Learning that was hard. Even harder was learning that I can’t fix someone else’s depression. Not really. I can succeed in alleviating bad moods or cheering up a child. I can get quite good at it, but I have not actually solved a problem in a lasting way. I’ve just acquired a never-ending job as the make-it-better person. This job burdens me and prevents anyone from taking the long, hard steps to seek out a true solution.

So I sing my own songs. I do my own soul-searching to figure out why some of my songs are sad or scared. I find ways to be happy. And I try to sing in harmony with those around me. Because sympathetic vibration works in both directions. Sometimes I’m the one who gets lifted by it.

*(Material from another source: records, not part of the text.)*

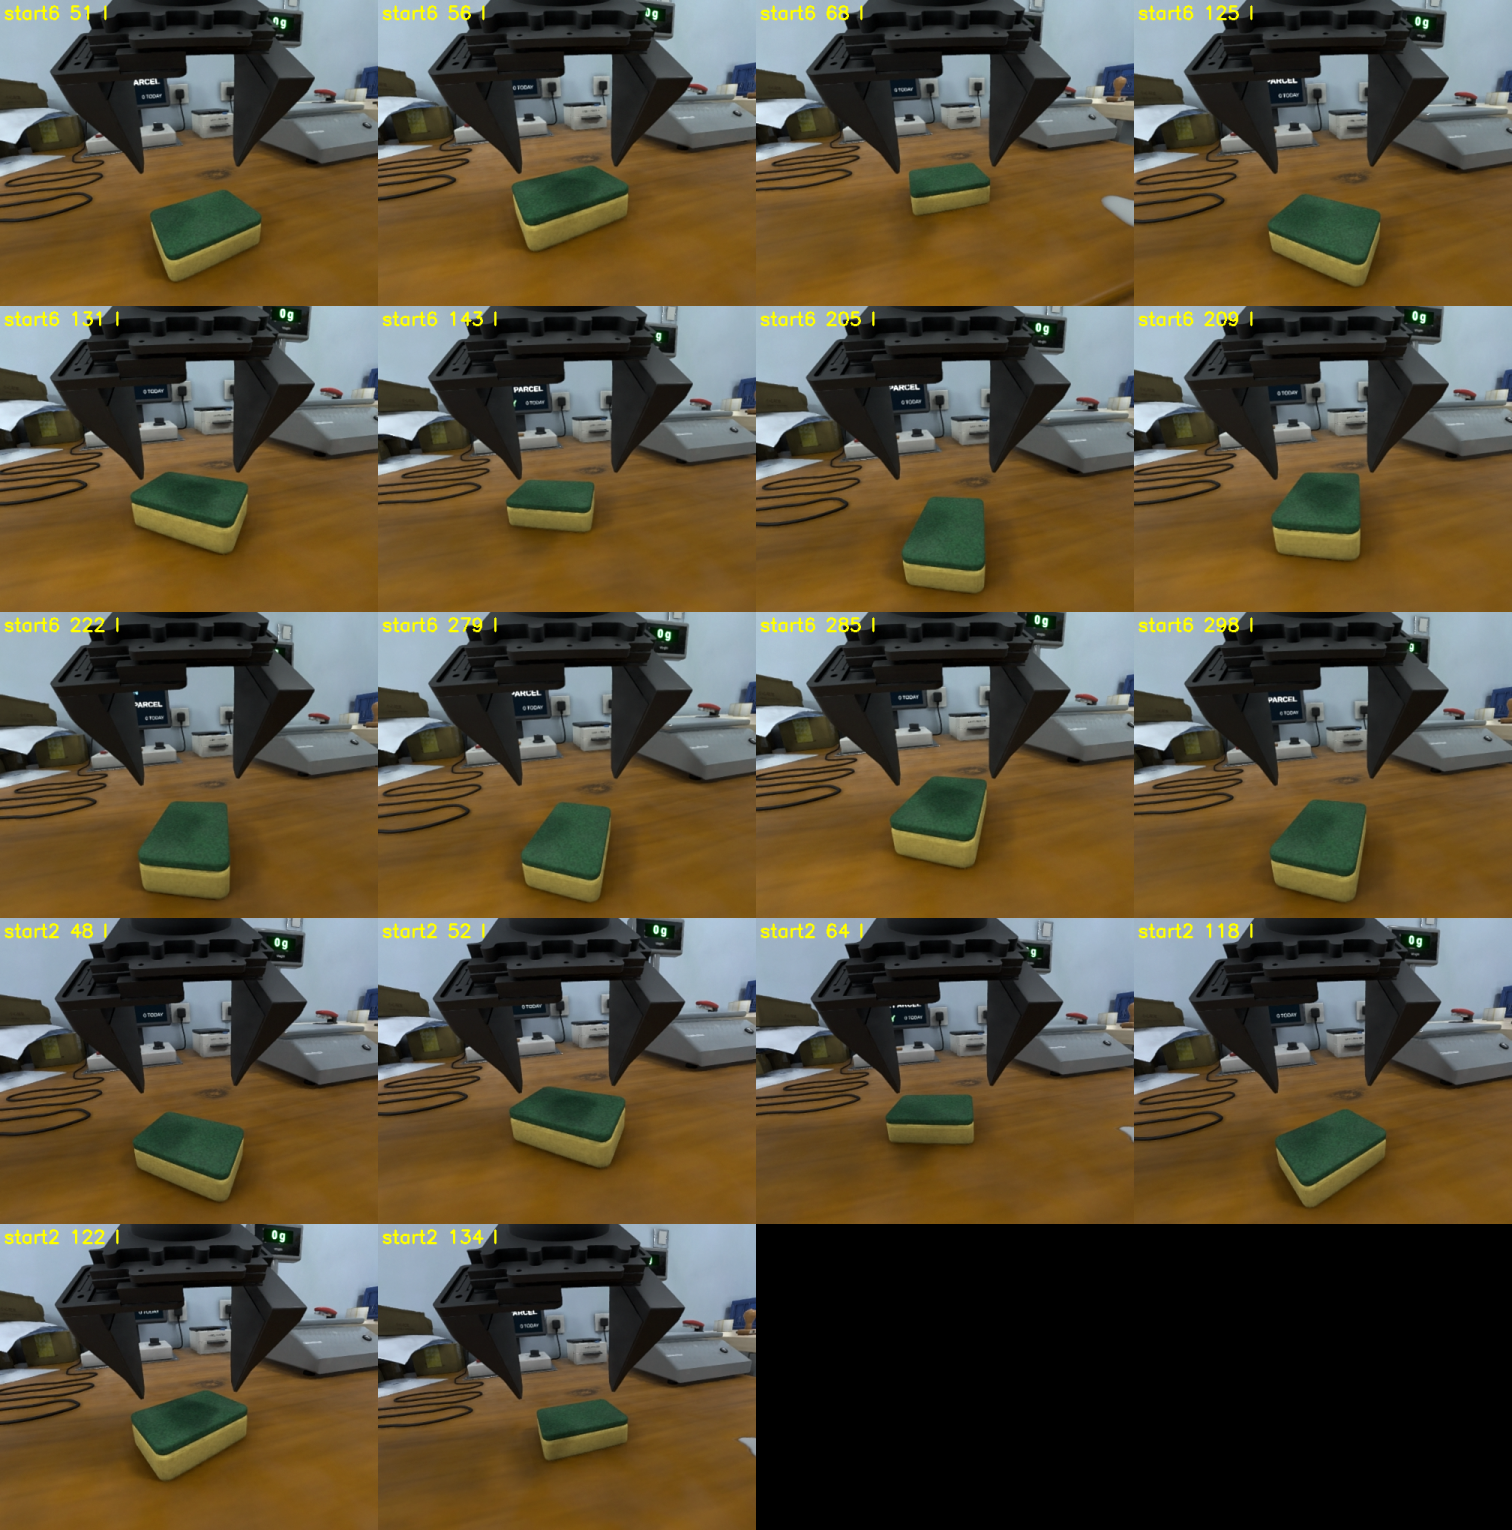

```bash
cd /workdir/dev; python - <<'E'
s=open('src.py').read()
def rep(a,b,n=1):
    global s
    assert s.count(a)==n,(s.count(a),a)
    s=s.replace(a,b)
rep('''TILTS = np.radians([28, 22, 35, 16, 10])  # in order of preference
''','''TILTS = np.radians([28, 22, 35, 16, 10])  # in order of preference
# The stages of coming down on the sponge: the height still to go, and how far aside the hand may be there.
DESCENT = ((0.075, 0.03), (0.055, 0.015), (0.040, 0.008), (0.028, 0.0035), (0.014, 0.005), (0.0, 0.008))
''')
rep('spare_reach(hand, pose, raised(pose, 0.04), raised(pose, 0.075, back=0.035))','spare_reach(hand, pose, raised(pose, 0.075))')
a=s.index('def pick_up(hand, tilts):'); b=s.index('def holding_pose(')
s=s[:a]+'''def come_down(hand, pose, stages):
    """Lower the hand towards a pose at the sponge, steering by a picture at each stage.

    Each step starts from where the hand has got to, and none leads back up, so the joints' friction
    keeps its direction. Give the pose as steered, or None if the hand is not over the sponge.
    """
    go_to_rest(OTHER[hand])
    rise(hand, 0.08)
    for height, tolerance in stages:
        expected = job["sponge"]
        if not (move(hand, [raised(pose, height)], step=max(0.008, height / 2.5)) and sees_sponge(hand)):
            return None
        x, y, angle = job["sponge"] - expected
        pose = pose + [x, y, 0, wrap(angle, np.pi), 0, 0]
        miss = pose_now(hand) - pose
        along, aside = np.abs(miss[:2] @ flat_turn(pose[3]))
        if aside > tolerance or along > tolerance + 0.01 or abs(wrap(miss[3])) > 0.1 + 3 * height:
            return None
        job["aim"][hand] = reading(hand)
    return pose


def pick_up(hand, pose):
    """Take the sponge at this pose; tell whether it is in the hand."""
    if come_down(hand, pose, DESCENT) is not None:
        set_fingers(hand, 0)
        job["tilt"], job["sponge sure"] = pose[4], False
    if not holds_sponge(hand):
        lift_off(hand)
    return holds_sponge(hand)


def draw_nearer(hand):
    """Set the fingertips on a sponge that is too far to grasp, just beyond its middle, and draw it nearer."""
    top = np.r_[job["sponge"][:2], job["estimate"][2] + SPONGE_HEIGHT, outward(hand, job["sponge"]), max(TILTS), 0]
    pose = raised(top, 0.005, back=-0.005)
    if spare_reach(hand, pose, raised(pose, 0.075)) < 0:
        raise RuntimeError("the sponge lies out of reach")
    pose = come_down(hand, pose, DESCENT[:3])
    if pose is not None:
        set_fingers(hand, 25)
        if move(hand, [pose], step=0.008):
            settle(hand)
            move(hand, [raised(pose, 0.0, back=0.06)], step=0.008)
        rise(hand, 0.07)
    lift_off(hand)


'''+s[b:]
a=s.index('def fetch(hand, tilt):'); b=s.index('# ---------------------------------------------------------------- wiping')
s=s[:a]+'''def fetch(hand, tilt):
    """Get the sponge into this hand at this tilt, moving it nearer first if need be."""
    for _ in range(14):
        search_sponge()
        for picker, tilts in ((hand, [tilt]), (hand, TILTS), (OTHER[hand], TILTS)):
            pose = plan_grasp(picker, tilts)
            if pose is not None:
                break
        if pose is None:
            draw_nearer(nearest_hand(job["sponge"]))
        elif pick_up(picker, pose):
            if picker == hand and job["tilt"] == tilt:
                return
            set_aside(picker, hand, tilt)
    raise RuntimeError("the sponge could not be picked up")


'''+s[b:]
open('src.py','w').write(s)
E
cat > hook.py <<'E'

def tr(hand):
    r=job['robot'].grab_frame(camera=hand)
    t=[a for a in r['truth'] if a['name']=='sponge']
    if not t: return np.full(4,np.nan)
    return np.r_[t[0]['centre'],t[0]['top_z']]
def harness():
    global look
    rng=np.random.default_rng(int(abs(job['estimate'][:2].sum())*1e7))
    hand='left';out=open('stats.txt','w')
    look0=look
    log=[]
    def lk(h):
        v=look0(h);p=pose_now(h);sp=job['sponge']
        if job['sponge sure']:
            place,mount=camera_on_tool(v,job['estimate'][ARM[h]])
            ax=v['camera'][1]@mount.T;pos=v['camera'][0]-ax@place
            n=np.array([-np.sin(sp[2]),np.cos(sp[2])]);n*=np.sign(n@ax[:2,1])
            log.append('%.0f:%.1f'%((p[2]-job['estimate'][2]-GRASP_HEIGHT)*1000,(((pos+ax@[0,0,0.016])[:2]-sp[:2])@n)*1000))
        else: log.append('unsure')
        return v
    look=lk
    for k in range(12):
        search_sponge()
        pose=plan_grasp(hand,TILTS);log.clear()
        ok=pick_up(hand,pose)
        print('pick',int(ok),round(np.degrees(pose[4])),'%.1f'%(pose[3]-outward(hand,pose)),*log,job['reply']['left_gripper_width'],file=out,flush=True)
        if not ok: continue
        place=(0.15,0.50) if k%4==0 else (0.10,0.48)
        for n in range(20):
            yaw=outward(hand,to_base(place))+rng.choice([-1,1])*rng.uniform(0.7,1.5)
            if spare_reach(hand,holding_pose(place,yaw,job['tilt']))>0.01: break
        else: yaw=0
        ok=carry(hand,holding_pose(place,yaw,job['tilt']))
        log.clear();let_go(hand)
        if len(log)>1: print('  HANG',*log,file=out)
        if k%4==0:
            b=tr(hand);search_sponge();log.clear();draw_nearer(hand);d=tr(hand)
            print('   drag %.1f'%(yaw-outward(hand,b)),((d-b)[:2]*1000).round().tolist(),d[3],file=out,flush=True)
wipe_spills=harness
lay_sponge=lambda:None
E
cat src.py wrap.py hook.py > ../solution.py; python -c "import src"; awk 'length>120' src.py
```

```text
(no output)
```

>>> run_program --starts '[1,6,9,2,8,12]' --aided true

Massive Geek, Comic, Media Convention. Fan X

Twelve hours in the small 10×10 space that we set up and stocked with Schlock things. Lots of lovely conversations. Handing out flyers to people who have never heard of us before. Selling starter books to people who have never heard of Schlock. Greeting returning fans and helping them find shiny merchandise they love. Long stretches of time where people walk past and don’t even look at us. Watching the sales numbers slowly inch past the point where the endeavor is profitable in a strict sense, but knowing later we’ll have to evaluate whether the profit is sufficient to pay for the time and stress. Watching people in costumes pass, many of them impressive, some of them delightful. Exhaustion. Sore feet. Being extra careful on the drive home because of the tired. Another fifteen hour work day tomorrow.

All of that.

But there was one moment today… I was talking to a woman, I can’t even remember which one. But in the midst of talking Schlock or maybe talking about one of my picture books, her eyes flickered over the booth. I turned to see what she was looking at, what had impressed her. I saw three tables covered in books, pins, dice, coins, posters, and other things. She was impressed by the extent of our creations and for a moment I saw what she saw. We’ve made enough stuff to fill a little 10×10 store, and that is an accomplishment in itself.